Boiphysicist L. L. Whyte :

Thus the immature mind, unable to escape its own prejudice in favor of permanence even in approaching the neglected process aspect of experience, fails to recognize the actual form of the process of development and is condemned to struggle in the strait jacket of its dualisms : subject/object, time/space, spirit/matter, freedom/necessity, free will/law. The truth, which must be single, is ridden with contradiction. Man cannot think where he is, for he has created two worlds from one.

Eddington :

We have two kinds of knowledge which I call symblic knowledge and intimate knowledge ... [The] more customary forms of reasoning have been developed from symbolic knowledge only. The intimate knowledge will not submit to codification and analysis; or, rather, when to attempt to analyze it the intimacy is lost and it is replaced by symbolism.

and again :

In the world of physics we watch a shadowgraph performance of familiar life. The shadow of my elbow rests on the shadow table as the shadow ink flows over the shadow paper .... The frank realization that physical science is concerned with a world of shadows is one of the most significant of recent advances.

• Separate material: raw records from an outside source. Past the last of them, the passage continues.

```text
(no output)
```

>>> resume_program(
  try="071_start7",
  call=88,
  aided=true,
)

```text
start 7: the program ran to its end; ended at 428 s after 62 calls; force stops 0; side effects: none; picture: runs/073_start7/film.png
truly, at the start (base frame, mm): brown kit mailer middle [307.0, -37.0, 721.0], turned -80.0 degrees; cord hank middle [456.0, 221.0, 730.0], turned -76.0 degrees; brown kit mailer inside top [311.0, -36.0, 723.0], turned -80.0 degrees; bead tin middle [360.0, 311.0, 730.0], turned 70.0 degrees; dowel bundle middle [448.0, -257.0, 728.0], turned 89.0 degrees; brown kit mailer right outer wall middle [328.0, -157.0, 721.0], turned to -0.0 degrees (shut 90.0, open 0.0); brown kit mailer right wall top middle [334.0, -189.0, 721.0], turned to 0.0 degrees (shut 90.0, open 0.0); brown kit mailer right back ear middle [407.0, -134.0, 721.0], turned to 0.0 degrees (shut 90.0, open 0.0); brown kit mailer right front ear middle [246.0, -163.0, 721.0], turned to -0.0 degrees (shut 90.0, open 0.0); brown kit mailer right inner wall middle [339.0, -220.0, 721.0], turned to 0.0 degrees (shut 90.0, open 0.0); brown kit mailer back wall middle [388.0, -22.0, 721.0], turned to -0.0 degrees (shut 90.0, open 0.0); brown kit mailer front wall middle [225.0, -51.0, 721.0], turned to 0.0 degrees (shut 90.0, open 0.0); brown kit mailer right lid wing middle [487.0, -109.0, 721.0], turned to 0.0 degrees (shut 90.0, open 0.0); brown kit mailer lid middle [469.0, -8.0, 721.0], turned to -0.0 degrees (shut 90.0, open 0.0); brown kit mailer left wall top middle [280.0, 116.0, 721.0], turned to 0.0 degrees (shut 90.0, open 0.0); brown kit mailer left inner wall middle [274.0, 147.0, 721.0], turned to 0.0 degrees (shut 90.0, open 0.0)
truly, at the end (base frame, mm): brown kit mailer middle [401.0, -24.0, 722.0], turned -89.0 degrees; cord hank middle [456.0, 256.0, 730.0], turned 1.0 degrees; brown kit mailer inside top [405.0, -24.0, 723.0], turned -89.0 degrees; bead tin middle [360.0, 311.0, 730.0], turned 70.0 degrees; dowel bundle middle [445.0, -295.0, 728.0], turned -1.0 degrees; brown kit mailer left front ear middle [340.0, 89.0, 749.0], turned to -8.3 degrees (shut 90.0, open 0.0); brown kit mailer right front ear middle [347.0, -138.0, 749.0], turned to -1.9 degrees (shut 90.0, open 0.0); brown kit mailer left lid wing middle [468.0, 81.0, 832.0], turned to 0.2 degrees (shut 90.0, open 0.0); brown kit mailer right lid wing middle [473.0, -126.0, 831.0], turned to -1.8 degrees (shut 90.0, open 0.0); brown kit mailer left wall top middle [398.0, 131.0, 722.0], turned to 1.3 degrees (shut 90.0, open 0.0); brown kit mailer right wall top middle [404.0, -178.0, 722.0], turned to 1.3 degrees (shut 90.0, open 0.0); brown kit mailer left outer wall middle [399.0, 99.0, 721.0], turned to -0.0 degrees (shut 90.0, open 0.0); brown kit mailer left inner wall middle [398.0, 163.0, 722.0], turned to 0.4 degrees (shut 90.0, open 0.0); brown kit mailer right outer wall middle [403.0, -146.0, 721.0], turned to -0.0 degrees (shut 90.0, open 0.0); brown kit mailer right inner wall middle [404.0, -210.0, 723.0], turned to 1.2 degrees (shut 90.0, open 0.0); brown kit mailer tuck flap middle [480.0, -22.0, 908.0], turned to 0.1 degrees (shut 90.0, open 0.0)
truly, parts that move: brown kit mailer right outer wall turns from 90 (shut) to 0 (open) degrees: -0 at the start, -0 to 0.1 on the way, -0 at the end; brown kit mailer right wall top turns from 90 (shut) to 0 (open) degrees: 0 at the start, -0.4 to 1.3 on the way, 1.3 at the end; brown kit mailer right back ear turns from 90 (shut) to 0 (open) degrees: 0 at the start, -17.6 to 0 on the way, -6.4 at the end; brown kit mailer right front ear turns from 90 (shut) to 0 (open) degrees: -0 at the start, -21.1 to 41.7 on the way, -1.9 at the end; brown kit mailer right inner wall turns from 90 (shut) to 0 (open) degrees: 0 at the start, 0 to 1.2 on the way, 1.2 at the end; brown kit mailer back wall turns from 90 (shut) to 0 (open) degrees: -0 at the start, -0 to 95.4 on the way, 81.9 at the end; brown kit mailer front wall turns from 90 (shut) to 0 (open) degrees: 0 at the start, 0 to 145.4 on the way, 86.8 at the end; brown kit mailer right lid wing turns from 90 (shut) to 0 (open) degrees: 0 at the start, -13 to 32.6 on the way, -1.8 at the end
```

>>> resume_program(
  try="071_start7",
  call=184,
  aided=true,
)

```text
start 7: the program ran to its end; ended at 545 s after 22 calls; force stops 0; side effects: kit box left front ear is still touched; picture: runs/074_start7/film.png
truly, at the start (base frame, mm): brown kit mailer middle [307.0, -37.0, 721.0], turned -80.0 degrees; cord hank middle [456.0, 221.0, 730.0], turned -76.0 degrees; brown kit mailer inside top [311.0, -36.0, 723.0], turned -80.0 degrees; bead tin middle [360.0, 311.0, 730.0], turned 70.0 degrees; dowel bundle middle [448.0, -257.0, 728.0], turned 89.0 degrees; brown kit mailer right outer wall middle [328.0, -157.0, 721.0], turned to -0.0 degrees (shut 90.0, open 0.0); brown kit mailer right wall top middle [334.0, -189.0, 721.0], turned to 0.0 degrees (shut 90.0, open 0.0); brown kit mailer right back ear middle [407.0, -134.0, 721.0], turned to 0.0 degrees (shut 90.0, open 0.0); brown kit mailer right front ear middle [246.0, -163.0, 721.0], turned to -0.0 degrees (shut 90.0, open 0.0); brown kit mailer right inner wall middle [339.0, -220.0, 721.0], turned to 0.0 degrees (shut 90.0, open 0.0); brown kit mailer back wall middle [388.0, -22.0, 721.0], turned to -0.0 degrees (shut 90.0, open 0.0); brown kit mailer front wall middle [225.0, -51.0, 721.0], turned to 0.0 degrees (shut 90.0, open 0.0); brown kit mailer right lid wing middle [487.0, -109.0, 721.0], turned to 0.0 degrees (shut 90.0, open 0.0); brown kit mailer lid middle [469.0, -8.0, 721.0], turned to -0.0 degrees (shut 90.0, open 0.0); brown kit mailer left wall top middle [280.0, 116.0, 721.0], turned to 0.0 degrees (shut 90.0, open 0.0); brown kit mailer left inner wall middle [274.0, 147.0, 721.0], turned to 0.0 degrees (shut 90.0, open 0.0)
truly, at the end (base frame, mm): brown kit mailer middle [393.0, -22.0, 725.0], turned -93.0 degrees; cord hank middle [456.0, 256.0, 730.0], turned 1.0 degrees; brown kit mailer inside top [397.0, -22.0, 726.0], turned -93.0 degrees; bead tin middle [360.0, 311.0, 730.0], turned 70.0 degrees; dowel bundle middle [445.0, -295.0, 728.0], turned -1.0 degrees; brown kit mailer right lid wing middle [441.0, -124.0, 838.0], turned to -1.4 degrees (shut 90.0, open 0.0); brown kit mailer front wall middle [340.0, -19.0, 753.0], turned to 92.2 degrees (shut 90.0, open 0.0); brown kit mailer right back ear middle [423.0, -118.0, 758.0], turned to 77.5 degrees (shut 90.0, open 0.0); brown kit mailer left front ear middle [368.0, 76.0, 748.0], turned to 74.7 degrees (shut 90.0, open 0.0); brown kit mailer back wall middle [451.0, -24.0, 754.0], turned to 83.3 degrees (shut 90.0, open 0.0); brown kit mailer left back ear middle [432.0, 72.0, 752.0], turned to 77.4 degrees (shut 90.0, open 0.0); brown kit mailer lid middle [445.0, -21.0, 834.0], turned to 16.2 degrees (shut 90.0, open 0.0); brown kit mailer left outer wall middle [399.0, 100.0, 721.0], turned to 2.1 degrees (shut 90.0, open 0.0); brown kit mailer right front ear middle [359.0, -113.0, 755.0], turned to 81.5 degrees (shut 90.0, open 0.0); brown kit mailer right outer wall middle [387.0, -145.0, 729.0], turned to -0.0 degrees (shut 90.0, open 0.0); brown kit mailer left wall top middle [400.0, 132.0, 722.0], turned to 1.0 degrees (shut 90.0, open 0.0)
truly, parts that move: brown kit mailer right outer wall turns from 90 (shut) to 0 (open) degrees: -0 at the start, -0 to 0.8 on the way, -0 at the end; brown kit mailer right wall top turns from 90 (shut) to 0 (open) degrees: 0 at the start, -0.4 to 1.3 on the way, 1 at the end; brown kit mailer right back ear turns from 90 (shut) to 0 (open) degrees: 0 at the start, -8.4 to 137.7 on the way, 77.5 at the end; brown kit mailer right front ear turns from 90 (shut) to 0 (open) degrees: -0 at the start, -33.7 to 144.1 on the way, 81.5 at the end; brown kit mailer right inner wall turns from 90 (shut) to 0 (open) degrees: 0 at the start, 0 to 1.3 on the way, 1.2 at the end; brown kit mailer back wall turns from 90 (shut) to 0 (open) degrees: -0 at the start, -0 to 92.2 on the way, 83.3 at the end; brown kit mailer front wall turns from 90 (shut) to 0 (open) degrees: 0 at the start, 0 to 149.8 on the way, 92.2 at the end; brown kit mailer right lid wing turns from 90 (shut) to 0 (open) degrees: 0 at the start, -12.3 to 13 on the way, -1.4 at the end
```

These are but a few examples. In a sense, Einstein is low-hanging fruit for Dawkins.

These are but a few examples. Einstein is "low-hanging fruit" for someone like Richard Dawkins.

Rahul Siddharthan said...

Anonymous and Anonymous: I allow anonymous comments for various reasons, not least because I don't want to forestall interesting comments like yours. But I admit, when I read such comments, that I get curious about who you are...

km said...

"stronger", "confrontational"....hey, you are making him sound like Nietzsche!

Rahul Siddharthan said...

km: "God is dead, and we have killed him with a roll of the dice"?

km said...

Rahul: Since I am from Gangsterland, it's gotta be a big fuzzy dice. Bada bing.

Tabula Rasa said...

since bada means big, i'm assuming bing = fuzzy dice.

Rahul Siddharthan said...

This Nietzsche jokes are low humour.

km said...

TR: Careful now. You will be hanging out in our neck of the woods and without a bodyguard.

Rahul: Low humor indeed. Unless its Woody Allen riffing on him.

km said...

its = it's.

Now I've officially joined the Internet English Writers' Club.